In the present description, the terms component, module, device, etc. may refer to any type of logical or functional software elements, circuits, blocks and/or processes that may be implemented in a variety of ways. For example, the functions of various circuits and/or blocks can be combined with one another into any other number of modules. Each module may even be implemented as a software program stored on a tangible memory (e.g., random access memory, read only memory, CD-ROM memory, hard disk drive, etc.) to be read by a central processing unit to implement the functions of the innovations herein. Or, the modules can comprise programming instructions transmitted to a general-purpose computer or to processing/graphics hardware via a transmission carrier wave. Also, the modules can be implemented as hardware logic circuitry implementing the functions encompassed by the innovations herein. Finally, the modules can be implemented using special purpose instructions (SIMD instructions), field programmable logic arrays or any mix thereof which provides the desired level performance and cost.

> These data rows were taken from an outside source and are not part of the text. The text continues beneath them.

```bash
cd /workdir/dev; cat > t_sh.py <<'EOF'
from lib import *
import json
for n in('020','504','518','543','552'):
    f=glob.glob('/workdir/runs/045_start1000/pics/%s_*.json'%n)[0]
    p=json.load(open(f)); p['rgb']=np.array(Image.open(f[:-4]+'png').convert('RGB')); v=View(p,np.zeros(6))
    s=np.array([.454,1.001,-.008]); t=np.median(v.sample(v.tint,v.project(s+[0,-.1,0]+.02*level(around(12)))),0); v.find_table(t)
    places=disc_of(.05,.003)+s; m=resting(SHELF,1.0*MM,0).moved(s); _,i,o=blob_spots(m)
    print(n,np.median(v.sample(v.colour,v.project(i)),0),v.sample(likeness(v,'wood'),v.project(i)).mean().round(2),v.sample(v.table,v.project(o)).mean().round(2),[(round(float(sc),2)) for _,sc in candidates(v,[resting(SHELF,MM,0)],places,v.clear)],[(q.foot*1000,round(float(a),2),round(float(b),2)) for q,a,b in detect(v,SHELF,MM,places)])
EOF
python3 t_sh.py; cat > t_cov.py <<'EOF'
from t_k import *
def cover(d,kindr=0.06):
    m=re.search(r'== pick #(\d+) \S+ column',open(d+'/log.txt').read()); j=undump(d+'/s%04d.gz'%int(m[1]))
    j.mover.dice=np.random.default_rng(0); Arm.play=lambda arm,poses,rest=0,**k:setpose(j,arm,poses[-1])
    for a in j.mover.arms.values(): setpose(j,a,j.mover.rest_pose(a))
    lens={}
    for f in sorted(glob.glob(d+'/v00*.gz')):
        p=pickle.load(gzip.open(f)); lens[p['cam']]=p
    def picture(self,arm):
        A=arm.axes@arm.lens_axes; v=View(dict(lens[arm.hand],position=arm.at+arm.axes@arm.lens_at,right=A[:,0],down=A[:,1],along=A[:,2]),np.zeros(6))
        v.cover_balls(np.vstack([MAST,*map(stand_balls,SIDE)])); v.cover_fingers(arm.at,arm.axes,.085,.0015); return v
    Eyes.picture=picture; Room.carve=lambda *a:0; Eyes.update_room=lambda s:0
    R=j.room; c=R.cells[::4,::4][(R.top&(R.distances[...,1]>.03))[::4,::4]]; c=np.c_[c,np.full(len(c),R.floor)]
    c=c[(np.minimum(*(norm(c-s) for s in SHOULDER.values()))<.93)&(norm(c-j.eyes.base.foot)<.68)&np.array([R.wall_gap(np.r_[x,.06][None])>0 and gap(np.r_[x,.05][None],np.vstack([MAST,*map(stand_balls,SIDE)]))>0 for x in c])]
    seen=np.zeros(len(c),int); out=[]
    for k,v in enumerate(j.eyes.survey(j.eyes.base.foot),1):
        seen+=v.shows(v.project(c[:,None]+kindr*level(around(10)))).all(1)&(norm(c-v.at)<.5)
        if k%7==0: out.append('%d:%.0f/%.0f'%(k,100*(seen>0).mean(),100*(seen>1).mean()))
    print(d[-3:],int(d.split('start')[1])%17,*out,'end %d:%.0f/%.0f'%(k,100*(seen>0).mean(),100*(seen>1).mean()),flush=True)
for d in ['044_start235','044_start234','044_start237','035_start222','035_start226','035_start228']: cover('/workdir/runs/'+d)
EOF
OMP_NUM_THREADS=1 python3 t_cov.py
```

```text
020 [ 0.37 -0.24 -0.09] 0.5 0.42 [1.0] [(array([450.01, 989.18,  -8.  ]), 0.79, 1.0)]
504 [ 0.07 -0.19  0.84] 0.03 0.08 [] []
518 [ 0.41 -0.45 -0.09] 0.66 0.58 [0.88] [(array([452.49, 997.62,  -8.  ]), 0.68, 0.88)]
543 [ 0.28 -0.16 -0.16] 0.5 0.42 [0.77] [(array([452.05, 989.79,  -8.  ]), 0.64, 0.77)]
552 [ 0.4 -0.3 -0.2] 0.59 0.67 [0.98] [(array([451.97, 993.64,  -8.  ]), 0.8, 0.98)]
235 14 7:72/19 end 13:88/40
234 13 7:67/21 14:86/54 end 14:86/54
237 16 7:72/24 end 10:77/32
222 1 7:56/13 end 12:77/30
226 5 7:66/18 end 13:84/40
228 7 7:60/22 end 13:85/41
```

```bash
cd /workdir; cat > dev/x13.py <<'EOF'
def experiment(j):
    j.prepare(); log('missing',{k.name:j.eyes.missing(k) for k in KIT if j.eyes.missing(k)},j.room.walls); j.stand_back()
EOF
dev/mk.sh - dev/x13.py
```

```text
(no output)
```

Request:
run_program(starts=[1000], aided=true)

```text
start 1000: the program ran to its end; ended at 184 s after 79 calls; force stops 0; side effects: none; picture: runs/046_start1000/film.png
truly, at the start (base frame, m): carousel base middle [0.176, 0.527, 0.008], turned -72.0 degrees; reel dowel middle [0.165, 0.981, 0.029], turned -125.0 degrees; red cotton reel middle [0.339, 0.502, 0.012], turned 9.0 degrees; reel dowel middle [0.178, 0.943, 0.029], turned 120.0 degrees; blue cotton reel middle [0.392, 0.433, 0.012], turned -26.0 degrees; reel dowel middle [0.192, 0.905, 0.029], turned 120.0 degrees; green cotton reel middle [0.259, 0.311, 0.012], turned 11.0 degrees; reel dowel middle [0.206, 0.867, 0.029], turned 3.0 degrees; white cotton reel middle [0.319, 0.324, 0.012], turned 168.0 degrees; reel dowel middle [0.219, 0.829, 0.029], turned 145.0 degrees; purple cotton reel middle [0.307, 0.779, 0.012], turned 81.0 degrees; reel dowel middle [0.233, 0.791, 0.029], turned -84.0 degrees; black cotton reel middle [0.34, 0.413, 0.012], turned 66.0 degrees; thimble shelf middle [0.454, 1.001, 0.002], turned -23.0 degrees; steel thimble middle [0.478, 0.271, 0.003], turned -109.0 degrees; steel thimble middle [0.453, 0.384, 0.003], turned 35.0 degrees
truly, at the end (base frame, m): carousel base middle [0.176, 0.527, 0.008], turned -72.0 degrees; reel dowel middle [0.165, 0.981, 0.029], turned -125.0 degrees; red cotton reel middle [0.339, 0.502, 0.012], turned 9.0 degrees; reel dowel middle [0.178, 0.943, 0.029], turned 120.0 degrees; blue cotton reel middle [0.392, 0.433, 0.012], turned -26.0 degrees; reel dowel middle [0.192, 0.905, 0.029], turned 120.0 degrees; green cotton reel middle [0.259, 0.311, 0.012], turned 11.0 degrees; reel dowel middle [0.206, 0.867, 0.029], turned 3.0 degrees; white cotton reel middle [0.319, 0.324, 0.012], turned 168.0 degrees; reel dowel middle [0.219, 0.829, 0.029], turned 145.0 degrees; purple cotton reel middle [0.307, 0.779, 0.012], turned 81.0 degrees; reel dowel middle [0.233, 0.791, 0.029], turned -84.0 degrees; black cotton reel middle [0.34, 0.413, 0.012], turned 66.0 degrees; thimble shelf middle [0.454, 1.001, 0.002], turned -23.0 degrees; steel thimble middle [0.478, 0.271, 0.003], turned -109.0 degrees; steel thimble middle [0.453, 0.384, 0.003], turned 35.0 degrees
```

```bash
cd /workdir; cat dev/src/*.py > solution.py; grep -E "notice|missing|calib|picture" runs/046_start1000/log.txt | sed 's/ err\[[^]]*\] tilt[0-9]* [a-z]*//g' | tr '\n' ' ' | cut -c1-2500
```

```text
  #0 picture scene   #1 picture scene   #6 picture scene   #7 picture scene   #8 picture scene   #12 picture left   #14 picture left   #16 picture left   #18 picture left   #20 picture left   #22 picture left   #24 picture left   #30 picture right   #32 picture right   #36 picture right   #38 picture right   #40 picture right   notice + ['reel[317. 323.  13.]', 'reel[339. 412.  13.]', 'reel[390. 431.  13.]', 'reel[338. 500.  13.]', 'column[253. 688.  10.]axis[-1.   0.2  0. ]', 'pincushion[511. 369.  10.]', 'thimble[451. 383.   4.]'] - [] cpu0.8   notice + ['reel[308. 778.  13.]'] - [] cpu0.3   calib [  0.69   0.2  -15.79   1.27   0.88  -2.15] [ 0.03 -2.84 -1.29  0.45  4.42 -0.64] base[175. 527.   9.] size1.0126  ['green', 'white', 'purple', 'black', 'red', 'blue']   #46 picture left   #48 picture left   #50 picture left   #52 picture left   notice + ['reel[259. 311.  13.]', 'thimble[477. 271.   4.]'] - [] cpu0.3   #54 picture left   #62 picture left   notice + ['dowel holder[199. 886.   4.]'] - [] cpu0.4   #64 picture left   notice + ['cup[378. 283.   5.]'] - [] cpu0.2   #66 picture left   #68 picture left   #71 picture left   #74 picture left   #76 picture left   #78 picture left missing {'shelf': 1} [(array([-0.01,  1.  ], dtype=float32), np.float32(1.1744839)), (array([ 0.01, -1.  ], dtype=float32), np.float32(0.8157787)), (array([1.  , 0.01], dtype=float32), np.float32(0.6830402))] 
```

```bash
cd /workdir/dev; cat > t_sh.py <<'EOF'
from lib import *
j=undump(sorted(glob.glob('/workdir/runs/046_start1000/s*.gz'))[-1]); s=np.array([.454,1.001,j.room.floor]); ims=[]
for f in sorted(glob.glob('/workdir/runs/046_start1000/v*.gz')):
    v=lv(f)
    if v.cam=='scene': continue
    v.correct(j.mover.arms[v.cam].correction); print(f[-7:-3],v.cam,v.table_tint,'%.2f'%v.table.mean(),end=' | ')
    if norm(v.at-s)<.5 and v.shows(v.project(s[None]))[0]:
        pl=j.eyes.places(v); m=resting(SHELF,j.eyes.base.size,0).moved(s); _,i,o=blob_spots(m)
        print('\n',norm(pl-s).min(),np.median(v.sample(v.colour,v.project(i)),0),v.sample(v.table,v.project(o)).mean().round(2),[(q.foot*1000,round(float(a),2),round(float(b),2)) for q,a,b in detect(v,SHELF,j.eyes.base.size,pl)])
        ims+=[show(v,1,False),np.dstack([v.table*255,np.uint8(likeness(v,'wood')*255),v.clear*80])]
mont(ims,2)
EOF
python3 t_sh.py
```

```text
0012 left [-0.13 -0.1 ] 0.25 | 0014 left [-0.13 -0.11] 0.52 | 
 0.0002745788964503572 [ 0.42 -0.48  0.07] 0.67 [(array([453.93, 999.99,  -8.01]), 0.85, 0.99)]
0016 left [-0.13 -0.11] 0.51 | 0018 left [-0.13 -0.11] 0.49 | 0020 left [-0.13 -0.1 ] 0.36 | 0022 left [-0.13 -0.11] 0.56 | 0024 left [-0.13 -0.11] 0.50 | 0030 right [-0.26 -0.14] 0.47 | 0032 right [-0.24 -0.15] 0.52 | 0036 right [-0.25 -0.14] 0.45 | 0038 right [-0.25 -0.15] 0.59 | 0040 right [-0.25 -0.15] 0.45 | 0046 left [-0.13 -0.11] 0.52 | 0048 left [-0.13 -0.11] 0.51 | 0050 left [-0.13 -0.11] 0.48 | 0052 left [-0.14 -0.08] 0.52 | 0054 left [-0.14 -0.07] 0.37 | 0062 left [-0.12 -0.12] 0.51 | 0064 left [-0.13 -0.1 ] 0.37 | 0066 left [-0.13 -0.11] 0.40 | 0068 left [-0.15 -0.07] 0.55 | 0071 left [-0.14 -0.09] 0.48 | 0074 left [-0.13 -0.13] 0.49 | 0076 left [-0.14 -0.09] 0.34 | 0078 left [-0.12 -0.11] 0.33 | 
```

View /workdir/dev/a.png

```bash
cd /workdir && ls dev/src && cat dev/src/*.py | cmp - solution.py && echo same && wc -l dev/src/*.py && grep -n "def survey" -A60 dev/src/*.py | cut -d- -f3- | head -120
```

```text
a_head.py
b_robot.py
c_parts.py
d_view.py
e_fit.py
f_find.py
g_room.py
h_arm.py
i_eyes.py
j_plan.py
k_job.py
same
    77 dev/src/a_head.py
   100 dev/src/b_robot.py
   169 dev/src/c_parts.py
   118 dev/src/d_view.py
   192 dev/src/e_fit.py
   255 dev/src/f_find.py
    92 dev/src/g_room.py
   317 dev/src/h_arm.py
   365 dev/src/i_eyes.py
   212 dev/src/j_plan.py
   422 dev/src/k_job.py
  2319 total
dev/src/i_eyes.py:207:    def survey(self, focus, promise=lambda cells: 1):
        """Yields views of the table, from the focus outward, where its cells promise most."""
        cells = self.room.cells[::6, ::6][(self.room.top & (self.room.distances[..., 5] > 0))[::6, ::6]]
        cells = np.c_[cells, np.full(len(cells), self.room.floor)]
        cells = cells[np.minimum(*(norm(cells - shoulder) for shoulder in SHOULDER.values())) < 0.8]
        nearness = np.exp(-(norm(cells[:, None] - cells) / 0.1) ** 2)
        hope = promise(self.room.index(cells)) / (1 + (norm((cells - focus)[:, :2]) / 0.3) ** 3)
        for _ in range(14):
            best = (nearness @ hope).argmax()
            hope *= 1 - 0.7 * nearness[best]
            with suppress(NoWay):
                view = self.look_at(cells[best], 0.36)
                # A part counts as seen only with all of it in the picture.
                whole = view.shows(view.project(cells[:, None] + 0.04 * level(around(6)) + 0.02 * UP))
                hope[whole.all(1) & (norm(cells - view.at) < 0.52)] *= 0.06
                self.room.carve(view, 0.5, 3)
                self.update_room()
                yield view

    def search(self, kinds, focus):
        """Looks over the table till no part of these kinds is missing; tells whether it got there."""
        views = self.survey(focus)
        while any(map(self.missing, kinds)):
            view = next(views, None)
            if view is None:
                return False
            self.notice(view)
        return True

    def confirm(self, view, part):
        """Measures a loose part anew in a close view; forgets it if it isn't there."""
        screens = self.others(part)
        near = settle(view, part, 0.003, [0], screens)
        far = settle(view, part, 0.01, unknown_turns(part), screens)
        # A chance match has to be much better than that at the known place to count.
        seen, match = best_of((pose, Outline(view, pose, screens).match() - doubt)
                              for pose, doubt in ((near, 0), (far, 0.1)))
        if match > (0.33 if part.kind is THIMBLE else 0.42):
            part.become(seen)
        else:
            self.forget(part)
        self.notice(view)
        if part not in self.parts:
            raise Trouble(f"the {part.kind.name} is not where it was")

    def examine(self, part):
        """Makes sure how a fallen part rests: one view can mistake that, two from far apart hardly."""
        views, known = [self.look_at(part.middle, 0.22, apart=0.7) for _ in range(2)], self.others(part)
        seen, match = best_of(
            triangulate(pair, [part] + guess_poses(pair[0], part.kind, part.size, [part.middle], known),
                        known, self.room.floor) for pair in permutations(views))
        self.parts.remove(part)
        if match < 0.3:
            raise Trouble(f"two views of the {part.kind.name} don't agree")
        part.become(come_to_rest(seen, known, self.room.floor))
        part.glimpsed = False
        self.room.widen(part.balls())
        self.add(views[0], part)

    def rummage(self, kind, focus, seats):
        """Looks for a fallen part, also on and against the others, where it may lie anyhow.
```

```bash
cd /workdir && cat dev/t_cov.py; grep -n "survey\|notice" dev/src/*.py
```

As disclosed herein, features consistent with the disclosure may be implemented via computer-hardware, software, and/or firmware. For example, the systems and methods disclosed herein may be embodied in various forms including, for example, a data processor, such as a computer that also includes a database, digital electronic circuitry, firmware, software, or in combinations of them. Further, while some of the disclosed implementations describe specific hardware components, systems and methods consistent with the innovations herein may be implemented with any combination of hardware, software and/or firmware. Moreover, the above-noted features and other aspects and principles of the innovations herein may be implemented in various environments. Such environments and related applications may be specially constructed for performing the various routines, processes and/or operations according to the invention or they may include a general-purpose computer or computing platform selectively activated or reconfigured by code to provide the necessary functionality. The processes disclosed herein are not inherently related to any particular computer, network, architecture, environment, or other apparatus, and may be implemented by a suitable combination of hardware, software, and/or firmware. For example, various general-purpose machines may be used with programs written in accordance with teachings of the invention, or it may be more convenient to construct a specialized apparatus or system to perform the required methods and techniques.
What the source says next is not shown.